The feeling that something is unbearable is really the fear of having to experience it in the next moment in the future. *
(Das Gefühl, dass etwas unerträglich ist, ist in Wirklichkeit die Angst, es im nächsten Moment in der Zukunft erleben zu müssen.)
Die Gedanken, die wir uns in einem Moment machen, können die Situation verschlimmern oder sie neutralisieren. Der Schmerz wird vergehen. Sich dessen bewusst zu sein, ermöglicht einen anderen Umgang mit dem Schmerz, als wenn der einzige Gedanke die Befürchtung ist, dass er nie aufhört.
Das ist auch bei schmerzhaften Erfahrungen so. Solange sie präsent bleiben und der Antrieb des eigenen Handelns der Versuch ist, eine Wiederholung der Erfahrungen zu vermeiden, wird der Schmerz aufrechterhalten.
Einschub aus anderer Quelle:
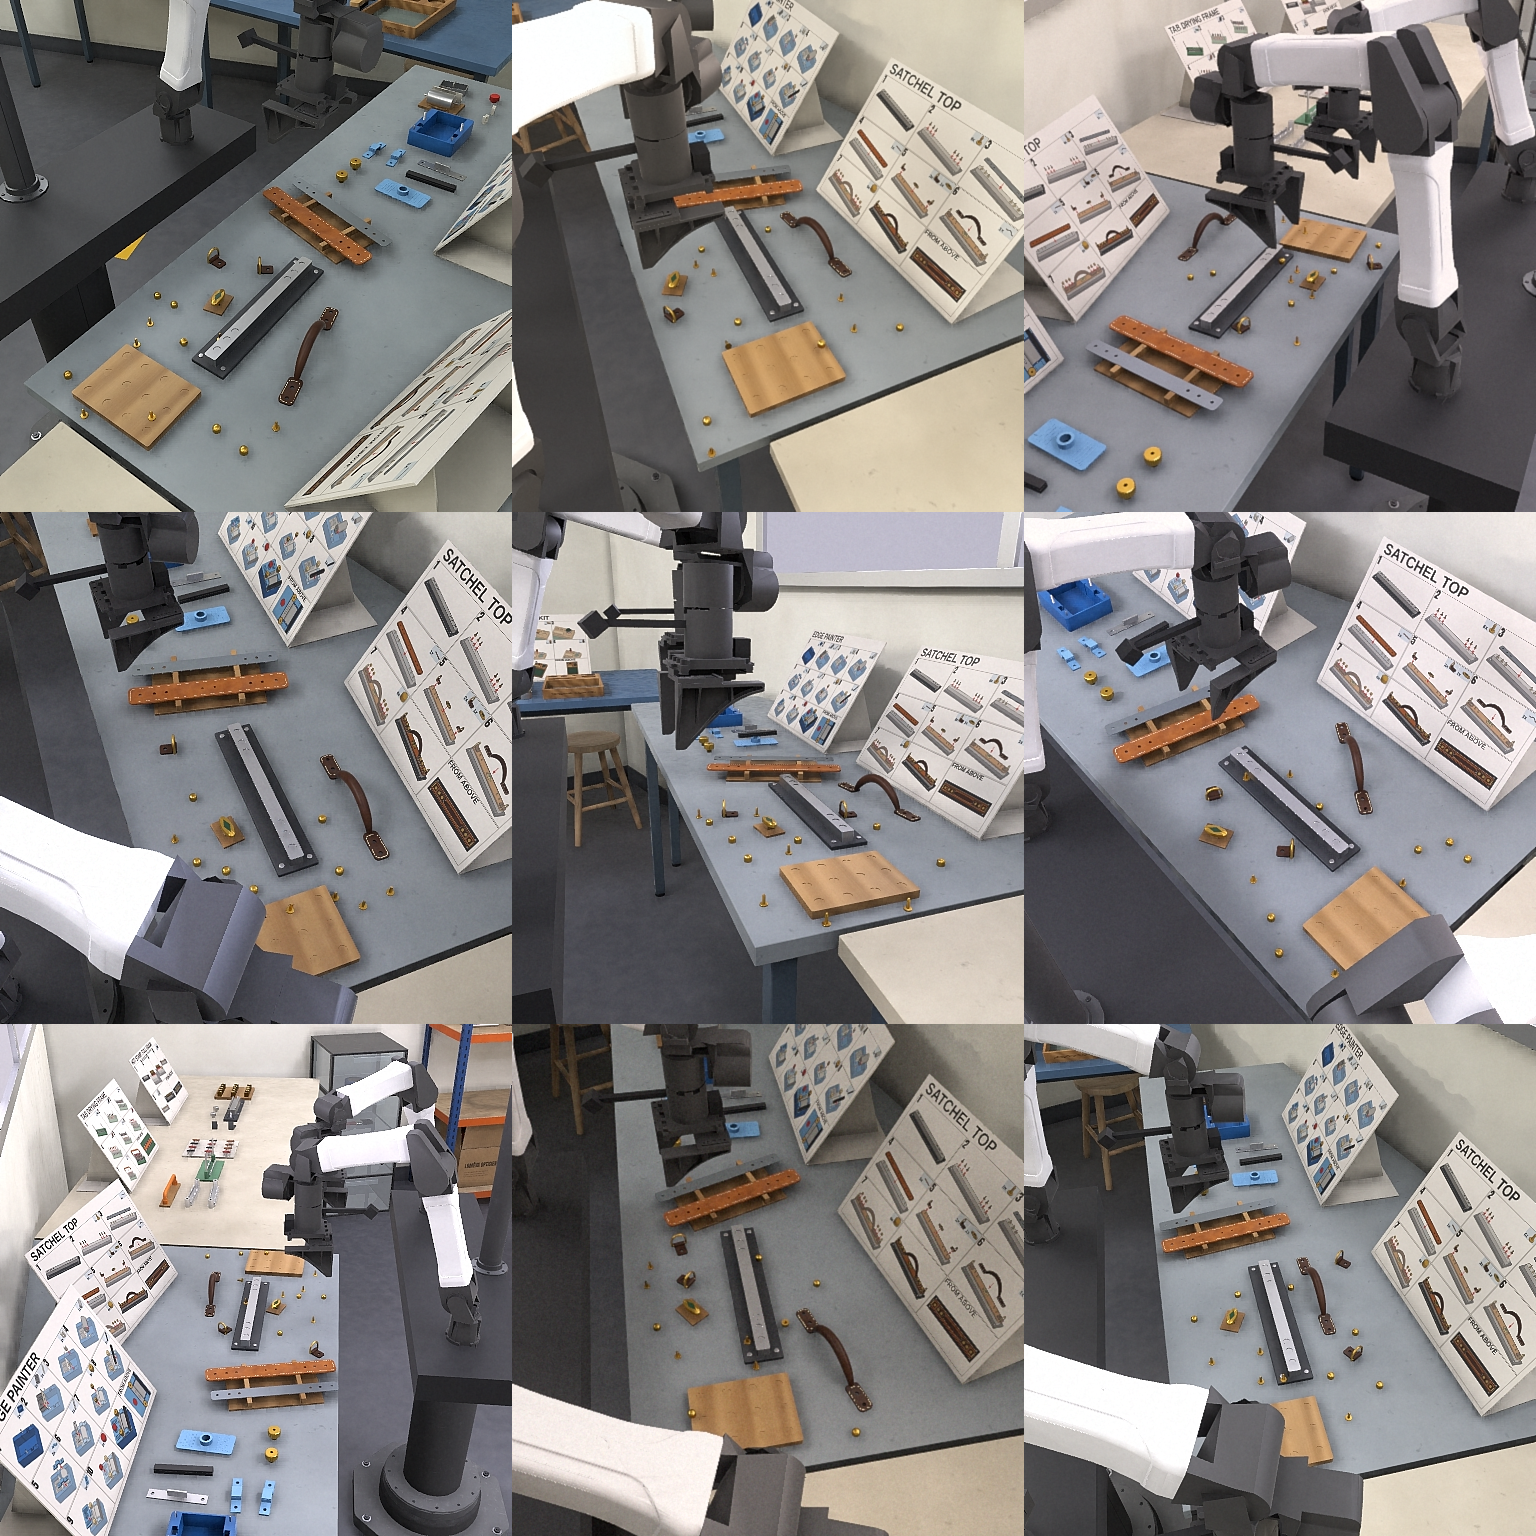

Das aktuelle Verhalten wird beeinflusst von einem Schmerz, der eigentlich längst vorbei ist. Es ist bereits der Moment eingetreten, in dem er nachgelassen hat. Es erscheint sinnlos, daran festhalten zu wollen. Doch für diesen Teil in uns, der Angst hat, wird es logisch, alles daran zu setzen, gleiche Erfahrungen zu vermeiden. Aus irgendeinem Grund wird es sehr schwer, den Unterschied zwischen damals und heute zu sehen. Denn den gibt es. Es gibt einen Unterschied. Du warst damals jemand anderes als du es heute bist. Allein dass du diese schmerzhafte Erfahrung gemacht hast, verhindert bereits, dass du sie noch einmal so erleben wirst. Niemand kann zweimal in denselben Fluss steigen, wie Heraklit schon sagte. Wahrscheinlich sind auch die Menschen um dich herum andere. Die Person, die dich damals verletzt hat, kann sie dich noch einmal so enttäuschen? Oder ist es jemand anderes, von dem du die gleichen Enttäuschungen erwartest?
Es passiert niemals zweimal das gleiche. Du hast dich verändert durch all die Dinge, die du erlebt hast. Du bist stärker und erfahrener. Du bist heute nicht mehr die Person, die damals den Schmerz gefühlt hat. Also kannst du ihn heute ziehen lassen, während du die Erfahrungen behältst, die du gemacht hast. Den Schmerz gehen zu lassen, heißt nicht, ihn einzuladen, dich erneut zu treffen. Es heißt, mit der Gewissheit, dass du im Zweifelsfall mit Tiefschlägen umgehen könntest, dem Leben vertrauen.